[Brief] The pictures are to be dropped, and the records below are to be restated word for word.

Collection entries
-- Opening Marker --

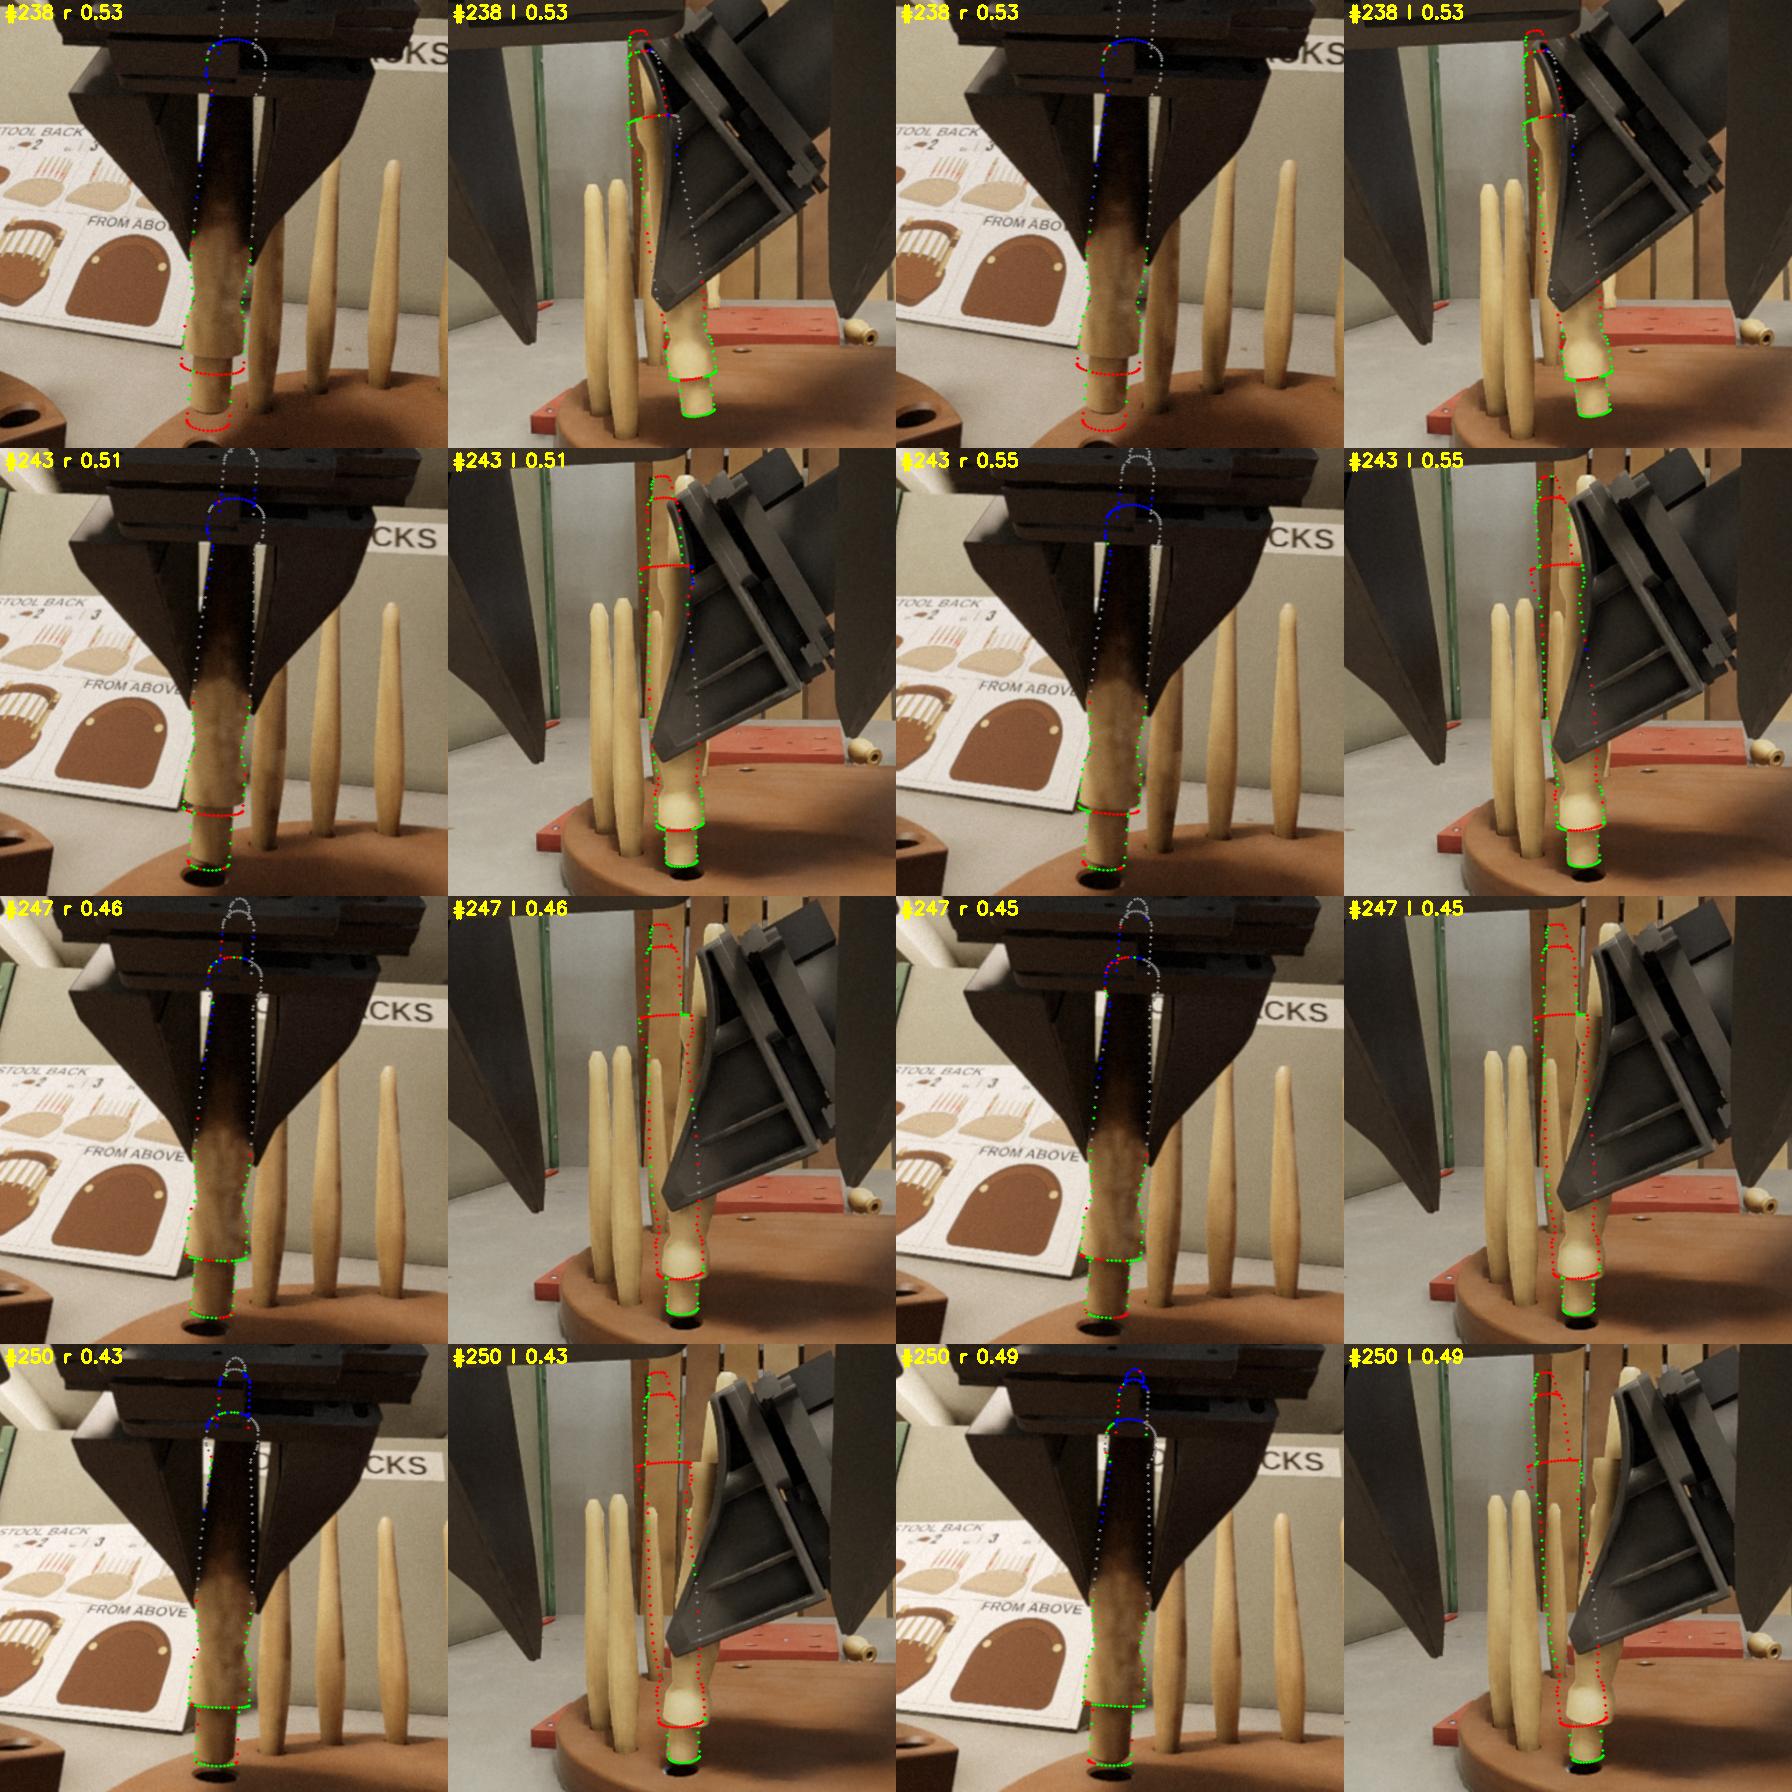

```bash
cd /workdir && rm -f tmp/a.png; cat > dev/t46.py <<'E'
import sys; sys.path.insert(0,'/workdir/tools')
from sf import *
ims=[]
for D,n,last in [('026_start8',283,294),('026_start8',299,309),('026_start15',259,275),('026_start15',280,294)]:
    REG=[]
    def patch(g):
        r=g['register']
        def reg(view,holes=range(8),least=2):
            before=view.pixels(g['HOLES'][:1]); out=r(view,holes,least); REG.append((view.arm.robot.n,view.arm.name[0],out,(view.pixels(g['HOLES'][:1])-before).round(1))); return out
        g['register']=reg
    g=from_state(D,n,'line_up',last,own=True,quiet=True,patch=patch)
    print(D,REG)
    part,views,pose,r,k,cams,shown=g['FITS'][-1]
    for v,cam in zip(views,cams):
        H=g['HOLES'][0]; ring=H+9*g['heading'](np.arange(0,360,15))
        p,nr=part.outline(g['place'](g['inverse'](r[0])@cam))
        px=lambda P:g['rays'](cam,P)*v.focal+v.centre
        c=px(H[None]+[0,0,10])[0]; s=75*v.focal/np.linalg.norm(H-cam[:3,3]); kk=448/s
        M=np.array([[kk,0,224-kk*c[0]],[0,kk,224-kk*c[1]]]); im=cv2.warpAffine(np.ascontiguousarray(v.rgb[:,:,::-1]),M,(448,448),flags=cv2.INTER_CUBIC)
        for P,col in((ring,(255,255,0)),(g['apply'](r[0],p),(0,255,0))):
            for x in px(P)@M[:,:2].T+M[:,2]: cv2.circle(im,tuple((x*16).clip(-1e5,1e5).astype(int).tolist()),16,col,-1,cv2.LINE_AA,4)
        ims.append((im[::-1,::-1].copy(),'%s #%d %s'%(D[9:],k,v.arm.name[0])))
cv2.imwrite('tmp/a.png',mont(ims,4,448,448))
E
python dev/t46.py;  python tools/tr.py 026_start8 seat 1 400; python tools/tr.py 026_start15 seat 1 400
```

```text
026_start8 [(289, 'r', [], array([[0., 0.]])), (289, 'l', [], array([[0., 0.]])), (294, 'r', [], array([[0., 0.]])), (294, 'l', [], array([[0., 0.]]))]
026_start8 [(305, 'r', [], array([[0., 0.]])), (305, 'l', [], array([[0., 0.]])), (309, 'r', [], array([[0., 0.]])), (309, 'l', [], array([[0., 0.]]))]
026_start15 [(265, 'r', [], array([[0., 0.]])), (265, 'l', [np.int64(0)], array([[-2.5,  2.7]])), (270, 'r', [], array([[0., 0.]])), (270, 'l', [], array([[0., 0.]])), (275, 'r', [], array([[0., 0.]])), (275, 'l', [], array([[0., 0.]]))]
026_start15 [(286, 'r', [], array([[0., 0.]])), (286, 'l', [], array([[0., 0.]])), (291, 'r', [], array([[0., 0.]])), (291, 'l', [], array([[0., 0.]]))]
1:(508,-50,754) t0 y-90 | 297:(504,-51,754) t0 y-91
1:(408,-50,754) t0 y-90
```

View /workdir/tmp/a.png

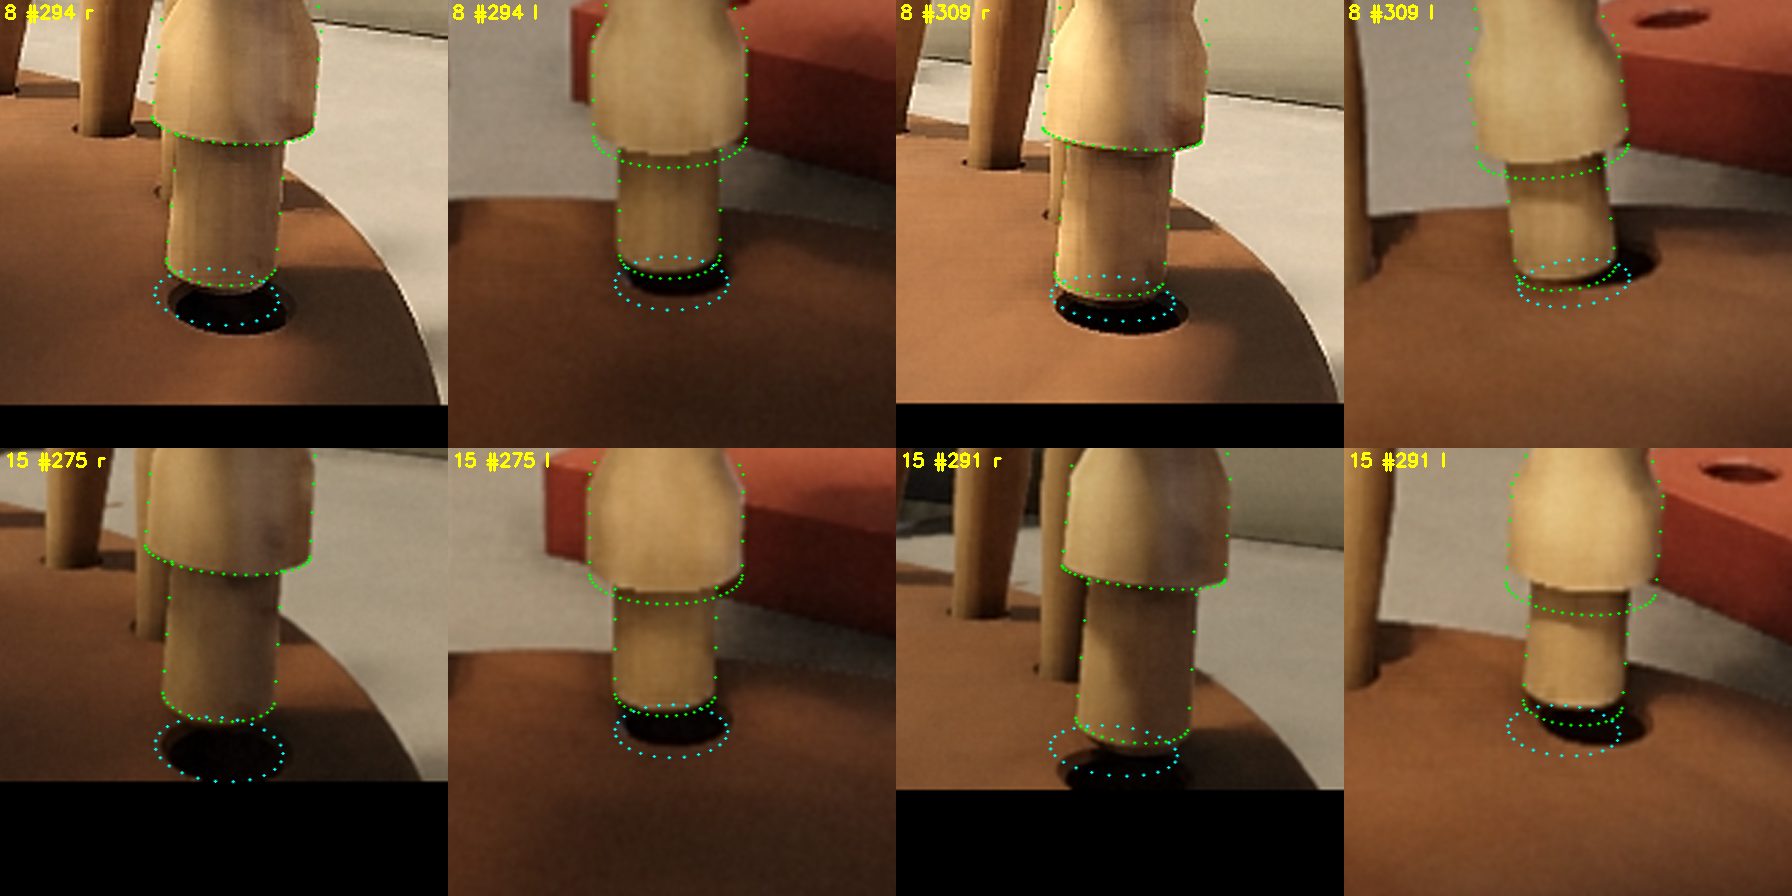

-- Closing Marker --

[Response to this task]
```bash
cd /workdir && rm -f tmp/a.png; cat > dev/t46.py <<'E'
import sys; sys.path.insert(0,'/workdir/tools')
from sf import *
ims=[]
for D,n,last in [('026_start8',283,294),('026_start8',299,309),('026_start15',259,275),('026_start15',280,294)]:
    REG=[]
    def patch(g):
        r=g['register']
        def reg(view,holes=range(8),least=2):
            before=view.pixels(g['HOLES'][:1]); out=r(view,holes,least); REG.append((view.arm.robot.n,view.arm.name[0],out,(view.pixels(g['HOLES'][:1])-before).round(1))); return out
        g['register']=reg
    g=from_state(D,n,'line_up',last,own=True,quiet=True,patch=patch)
    print(D,REG)
    part,views,pose,r,k,cams,shown=g['FITS'][-1]
    for v,cam in zip(views,cams):
        H=g['HOLES'][0]; ring=H+9*g['heading'](np.arange(0,360,15))
        p,nr=part.outline(g['place'](g['inverse'](r[0])@cam))
        px=lambda P:g['rays'](cam,P)*v.focal+v.centre
        c=px(H[None]+[0,0,10])[0]; s=75*v.focal/np.linalg.norm(H-cam[:3,3]); kk=448/s
        M=np.array([[kk,0,224-kk*c[0]],[0,kk,224-kk*c[1]]]); im=cv2.warpAffine(np.ascontiguousarray(v.rgb[:,:,::-1]),M,(448,448),flags=cv2.INTER_CUBIC)
        for P,col in((ring,(255,255,0)),(g['apply'](r[0],p),(0,255,0))):
            for x in px(P)@M[:,:2].T+M[:,2]: cv2.circle(im,tuple((x*16).clip(-1e5,1e5).astype(int).tolist()),16,col,-1,cv2.LINE_AA,4)
        ims.append((im[::-1,::-1].copy(),'%s #%d %s'%(D[9:],k,v.arm.name[0])))
cv2.imwrite('tmp/a.png',mont(ims,4,448,448))
E
python dev/t46.py;  python tools/tr.py 026_start8 seat 1 400; python tools/tr.py 026_start15 seat 1 400
```

```text
026_start8 [(289, 'r', [], array([[0., 0.]])), (289, 'l', [], array([[0., 0.]])), (294, 'r', [], array([[0., 0.]])), (294, 'l', [], array([[0., 0.]]))]
026_start8 [(305, 'r', [], array([[0., 0.]])), (305, 'l', [], array([[0., 0.]])), (309, 'r', [], array([[0., 0.]])), (309, 'l', [], array([[0., 0.]]))]
026_start15 [(265, 'r', [], array([[0., 0.]])), (265, 'l', [np.int64(0)], array([[-2.5,  2.7]])), (270, 'r', [], array([[0., 0.]])), (270, 'l', [], array([[0., 0.]])), (275, 'r', [], array([[0., 0.]])), (275, 'l', [], array([[0., 0.]]))]
026_start15 [(286, 'r', [], array([[0., 0.]])), (286, 'l', [], array([[0., 0.]])), (291, 'r', [], array([[0., 0.]])), (291, 'l', [], array([[0., 0.]]))]
1:(508,-50,754) t0 y-90 | 297:(504,-51,754) t0 y-91
1:(408,-50,754) t0 y-90
```

View /workdir/tmp/a.png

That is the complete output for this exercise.